A: My bad. I totally misunderstood your original confusion, but I think I get it now (I've removed my previous posts). So your chart is a subset $U\subset M$ and a homeomorphism $\varphi$ to an open set of $\mathbb{R}^n$. To pinpoint the location of $\varphi(p)\in \mathbb{R}^n$, we need to express it in coordinates $(x_1,...,x_n)$. At each point of $U$, the coordinate directions have to span $\mathbb{R}^n\cong T_xM$. These are the $(\frac{\partial}{\partial x_1}|_x,...,\frac{\partial}{\partial x_n}|_x)$ from your 2nd question. When these directions are orthogonal (orthonormal), we say the coordinate chart is orthogonal (orthonormal).
A: This is not a complete answer, but just what I'm thinking, perhaps you could fill the gaps.
The differential of the map $\Phi=\psi^{-1}\circ F\circ \varphi$ is an $n\times m$ matrix.

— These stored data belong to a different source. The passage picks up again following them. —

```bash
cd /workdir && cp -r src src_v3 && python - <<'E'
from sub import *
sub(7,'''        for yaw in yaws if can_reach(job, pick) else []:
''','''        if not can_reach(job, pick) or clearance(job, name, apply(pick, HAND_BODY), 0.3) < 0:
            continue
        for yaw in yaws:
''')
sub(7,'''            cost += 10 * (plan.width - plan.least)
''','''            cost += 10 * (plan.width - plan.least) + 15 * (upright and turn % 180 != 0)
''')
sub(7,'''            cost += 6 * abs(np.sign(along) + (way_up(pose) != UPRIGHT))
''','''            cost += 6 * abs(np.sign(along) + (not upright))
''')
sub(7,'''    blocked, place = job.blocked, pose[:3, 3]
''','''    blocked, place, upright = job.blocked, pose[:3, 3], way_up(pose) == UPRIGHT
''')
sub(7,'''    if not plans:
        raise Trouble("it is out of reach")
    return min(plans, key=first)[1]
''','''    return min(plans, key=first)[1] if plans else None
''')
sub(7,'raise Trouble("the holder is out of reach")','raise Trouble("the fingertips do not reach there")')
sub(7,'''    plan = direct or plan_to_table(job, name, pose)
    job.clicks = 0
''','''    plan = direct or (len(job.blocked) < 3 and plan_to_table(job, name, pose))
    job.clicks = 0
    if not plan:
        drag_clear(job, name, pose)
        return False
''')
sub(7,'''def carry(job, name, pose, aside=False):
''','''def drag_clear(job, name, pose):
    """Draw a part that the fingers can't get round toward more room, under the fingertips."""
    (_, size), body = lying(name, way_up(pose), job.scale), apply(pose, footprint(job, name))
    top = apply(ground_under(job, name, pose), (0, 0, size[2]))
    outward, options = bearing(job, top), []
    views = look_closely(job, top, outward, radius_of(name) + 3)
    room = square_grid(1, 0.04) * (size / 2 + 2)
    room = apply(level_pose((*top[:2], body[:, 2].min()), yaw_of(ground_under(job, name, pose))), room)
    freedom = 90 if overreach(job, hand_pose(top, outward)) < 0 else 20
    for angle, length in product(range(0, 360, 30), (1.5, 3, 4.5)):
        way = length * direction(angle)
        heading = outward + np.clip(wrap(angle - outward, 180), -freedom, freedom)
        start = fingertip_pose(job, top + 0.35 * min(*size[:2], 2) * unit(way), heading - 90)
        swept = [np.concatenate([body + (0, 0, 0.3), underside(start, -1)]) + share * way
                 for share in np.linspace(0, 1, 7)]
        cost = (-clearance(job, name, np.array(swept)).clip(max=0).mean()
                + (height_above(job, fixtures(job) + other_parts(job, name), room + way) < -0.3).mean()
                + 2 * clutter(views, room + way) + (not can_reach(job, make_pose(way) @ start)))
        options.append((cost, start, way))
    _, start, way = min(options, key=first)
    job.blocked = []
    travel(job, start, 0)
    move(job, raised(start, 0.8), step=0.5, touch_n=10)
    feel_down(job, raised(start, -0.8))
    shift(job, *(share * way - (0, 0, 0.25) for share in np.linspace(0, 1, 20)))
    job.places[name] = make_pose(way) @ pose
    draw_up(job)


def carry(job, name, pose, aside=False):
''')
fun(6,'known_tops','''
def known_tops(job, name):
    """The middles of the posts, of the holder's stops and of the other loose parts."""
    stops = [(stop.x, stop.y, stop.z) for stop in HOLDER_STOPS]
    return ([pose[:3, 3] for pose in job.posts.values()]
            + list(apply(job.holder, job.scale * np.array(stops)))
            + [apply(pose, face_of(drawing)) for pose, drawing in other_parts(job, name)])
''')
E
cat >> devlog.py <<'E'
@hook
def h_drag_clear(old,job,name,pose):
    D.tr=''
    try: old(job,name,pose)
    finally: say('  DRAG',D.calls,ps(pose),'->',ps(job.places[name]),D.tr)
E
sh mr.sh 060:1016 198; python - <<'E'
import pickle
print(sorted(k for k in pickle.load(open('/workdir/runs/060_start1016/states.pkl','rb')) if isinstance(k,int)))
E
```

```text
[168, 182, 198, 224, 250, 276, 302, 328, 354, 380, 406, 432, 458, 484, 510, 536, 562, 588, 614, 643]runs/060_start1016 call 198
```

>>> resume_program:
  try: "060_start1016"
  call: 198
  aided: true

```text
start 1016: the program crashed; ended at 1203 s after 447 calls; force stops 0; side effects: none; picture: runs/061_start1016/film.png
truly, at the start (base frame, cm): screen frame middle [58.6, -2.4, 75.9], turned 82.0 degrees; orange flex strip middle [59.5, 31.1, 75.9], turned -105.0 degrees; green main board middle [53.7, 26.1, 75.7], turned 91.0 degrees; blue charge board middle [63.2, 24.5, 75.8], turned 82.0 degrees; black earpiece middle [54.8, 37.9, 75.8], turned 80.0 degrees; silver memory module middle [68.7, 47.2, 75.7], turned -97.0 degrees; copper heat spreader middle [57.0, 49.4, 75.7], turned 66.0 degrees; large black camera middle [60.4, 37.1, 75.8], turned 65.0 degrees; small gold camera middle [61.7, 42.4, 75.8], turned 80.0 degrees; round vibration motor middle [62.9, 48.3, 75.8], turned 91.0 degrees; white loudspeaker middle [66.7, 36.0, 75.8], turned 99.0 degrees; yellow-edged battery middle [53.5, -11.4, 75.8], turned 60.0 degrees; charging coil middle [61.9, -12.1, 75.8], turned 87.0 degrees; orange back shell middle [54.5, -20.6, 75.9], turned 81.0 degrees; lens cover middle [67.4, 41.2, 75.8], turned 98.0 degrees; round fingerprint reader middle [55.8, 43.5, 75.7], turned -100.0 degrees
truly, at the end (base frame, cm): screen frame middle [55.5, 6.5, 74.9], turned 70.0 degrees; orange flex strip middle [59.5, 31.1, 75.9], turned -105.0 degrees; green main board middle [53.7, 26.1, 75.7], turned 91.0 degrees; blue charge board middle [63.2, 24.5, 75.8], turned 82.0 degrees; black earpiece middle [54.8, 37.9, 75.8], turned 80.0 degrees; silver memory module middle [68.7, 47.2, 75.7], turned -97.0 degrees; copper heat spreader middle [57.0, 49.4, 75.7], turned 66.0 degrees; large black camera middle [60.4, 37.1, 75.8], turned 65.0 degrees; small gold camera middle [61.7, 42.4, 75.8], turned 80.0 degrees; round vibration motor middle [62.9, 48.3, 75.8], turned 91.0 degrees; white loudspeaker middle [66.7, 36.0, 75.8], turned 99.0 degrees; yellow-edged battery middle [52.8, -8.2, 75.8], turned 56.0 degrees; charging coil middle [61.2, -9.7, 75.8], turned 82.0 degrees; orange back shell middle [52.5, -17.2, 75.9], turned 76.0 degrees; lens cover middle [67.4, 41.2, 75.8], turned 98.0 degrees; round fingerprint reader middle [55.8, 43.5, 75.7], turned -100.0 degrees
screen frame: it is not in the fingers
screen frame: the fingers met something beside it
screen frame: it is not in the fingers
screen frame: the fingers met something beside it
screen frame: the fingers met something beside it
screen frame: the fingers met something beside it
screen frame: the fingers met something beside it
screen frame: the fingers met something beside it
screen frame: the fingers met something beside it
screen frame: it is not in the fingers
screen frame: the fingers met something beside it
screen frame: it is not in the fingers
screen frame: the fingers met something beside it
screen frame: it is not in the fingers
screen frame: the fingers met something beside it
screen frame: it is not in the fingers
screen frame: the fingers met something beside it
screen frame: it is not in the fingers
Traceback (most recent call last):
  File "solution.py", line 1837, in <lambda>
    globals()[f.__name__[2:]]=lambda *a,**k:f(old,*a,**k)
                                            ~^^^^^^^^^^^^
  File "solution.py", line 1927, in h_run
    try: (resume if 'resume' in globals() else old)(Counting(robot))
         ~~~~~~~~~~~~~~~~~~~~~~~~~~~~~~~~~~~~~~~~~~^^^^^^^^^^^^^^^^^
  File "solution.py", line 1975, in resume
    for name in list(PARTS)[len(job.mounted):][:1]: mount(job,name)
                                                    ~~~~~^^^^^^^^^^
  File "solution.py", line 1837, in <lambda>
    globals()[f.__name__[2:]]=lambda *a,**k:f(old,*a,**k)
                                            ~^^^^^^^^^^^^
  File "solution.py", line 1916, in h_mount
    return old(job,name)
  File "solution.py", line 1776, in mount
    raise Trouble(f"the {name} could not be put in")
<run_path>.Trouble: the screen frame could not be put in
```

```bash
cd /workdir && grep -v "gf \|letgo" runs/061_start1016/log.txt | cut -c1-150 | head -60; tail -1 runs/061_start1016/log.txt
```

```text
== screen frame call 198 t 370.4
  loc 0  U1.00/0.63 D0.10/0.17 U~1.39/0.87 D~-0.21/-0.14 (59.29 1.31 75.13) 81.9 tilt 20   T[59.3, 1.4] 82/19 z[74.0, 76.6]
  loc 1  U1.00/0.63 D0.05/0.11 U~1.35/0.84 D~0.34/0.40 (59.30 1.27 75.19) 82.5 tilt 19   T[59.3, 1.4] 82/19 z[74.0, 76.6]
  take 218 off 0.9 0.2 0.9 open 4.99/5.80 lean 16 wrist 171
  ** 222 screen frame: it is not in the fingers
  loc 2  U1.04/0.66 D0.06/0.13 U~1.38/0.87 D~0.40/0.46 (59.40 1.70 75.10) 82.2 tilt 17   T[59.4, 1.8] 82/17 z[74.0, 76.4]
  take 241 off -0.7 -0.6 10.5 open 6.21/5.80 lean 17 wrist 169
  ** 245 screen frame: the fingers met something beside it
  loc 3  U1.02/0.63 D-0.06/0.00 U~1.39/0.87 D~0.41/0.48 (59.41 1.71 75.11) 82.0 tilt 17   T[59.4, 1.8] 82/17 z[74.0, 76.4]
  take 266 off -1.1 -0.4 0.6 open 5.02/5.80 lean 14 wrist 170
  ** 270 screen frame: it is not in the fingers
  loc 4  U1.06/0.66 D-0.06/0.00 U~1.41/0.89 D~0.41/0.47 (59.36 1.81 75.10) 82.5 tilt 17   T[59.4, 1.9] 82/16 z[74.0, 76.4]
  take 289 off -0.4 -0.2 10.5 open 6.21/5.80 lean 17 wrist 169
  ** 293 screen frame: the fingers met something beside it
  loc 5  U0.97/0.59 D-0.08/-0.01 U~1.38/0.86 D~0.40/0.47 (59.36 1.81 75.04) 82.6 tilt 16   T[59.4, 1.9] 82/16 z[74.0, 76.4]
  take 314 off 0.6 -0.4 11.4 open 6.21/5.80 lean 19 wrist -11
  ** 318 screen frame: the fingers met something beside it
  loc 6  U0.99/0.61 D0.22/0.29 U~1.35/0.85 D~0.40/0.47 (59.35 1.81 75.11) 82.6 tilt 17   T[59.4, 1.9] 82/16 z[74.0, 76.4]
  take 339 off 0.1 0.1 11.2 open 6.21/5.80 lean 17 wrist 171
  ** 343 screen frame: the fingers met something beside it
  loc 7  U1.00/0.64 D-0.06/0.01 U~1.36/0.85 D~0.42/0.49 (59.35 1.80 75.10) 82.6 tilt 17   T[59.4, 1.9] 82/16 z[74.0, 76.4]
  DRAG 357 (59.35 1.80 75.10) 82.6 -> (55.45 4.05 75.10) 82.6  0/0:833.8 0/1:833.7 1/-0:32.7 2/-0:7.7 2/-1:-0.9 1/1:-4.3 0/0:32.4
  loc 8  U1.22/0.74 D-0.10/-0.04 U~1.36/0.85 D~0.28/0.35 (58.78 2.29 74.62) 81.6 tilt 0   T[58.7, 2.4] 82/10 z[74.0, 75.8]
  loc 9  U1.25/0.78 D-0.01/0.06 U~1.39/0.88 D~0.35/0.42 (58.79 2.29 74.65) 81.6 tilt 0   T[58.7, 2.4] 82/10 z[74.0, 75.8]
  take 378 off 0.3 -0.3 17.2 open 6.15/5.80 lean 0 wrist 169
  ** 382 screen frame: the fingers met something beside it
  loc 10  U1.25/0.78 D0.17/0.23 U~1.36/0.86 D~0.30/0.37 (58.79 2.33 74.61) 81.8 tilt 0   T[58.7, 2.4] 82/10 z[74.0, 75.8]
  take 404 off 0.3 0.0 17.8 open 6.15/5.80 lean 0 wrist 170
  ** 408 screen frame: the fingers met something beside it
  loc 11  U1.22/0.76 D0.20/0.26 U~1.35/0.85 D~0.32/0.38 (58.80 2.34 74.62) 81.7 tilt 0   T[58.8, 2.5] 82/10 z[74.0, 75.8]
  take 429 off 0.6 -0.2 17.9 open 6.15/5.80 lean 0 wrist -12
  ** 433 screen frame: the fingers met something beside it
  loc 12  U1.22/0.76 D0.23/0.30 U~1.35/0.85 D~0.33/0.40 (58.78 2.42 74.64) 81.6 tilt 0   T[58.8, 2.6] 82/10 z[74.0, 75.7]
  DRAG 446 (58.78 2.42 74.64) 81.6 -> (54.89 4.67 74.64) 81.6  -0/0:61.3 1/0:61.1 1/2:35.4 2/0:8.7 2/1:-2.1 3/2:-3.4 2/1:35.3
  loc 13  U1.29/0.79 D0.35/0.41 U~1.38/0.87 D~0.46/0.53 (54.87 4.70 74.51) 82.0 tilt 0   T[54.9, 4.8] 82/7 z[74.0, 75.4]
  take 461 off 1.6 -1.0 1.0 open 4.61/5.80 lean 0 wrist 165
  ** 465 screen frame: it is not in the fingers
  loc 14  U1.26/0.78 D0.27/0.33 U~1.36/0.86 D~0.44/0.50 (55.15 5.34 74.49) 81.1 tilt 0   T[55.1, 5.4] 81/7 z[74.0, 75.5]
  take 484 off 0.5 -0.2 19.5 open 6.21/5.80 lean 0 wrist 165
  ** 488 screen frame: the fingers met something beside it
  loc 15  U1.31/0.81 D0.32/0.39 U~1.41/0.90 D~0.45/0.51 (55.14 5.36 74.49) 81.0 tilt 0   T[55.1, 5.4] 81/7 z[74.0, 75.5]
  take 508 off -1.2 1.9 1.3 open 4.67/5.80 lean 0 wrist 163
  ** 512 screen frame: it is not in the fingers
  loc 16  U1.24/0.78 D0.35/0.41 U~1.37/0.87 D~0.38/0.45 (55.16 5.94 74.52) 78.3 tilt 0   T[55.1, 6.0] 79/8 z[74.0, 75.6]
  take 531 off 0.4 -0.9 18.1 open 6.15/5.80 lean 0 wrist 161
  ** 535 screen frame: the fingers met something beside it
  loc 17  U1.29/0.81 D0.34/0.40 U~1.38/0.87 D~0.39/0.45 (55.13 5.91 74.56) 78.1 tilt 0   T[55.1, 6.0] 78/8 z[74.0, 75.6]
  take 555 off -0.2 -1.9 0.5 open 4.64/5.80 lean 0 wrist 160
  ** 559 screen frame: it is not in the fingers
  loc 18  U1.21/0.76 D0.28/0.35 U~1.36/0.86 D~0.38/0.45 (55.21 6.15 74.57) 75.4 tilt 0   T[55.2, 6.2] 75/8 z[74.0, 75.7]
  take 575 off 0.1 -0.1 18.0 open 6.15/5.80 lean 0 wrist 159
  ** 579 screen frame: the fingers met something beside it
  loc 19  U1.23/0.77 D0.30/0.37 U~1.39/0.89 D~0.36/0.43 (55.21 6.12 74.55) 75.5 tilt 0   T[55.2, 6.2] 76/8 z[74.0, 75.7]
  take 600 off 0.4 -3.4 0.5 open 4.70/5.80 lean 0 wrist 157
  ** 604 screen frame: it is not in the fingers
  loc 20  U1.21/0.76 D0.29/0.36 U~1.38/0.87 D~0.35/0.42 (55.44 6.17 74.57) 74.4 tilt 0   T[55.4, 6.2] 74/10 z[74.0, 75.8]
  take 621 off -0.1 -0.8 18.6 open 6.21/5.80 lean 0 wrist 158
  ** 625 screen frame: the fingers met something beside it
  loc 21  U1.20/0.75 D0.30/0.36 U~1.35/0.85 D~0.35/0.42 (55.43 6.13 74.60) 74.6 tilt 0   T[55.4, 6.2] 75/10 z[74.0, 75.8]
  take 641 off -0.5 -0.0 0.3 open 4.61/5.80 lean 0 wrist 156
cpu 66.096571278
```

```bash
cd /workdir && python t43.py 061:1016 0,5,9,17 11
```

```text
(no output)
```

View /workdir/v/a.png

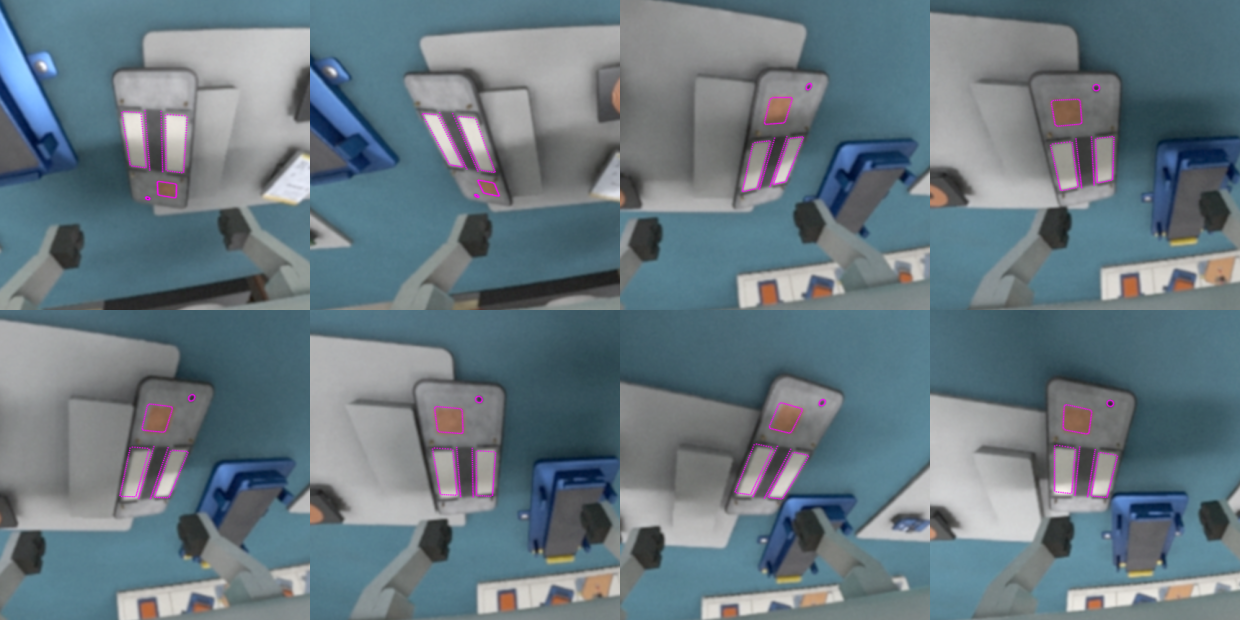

It is the product of the $n\times n$ matrix $D\psi^{-1}$, the $n\times m$ matrix $DF$, and the $m\times m$ matrix $D\varphi$. But this map vanishes on the $(m-n)-$dimensional subspace corresponding to the preimage of $\ker DF$ in $T_x\mathbb{R}^m\cong \mathbb{R}^m$. So the interesting stuff happens on an $\mathbb{R}^n$ sitting inside of $\mathbb{R}^m$ and we can view the composition as $$[D\Phi_|]_{n\times n}=[D\psi]^{-1}_{n\times n}[DF_|]_{n\times n}[D\varphi_|]_{n\times n}$$ and the determinant of this matrix makes sense. Then we can rewrite as $$[DF_|]=[D\psi][D\Phi_|][D\varphi_|]^{-1}$$ and we have $$\det(DF_|)=\frac{\det(D\psi)\det(D\Phi_|)}{\det(D\varphi_|)}.$$ From here, I kinda see the denominator of your first definition; I'm not quite sure about the numerator though.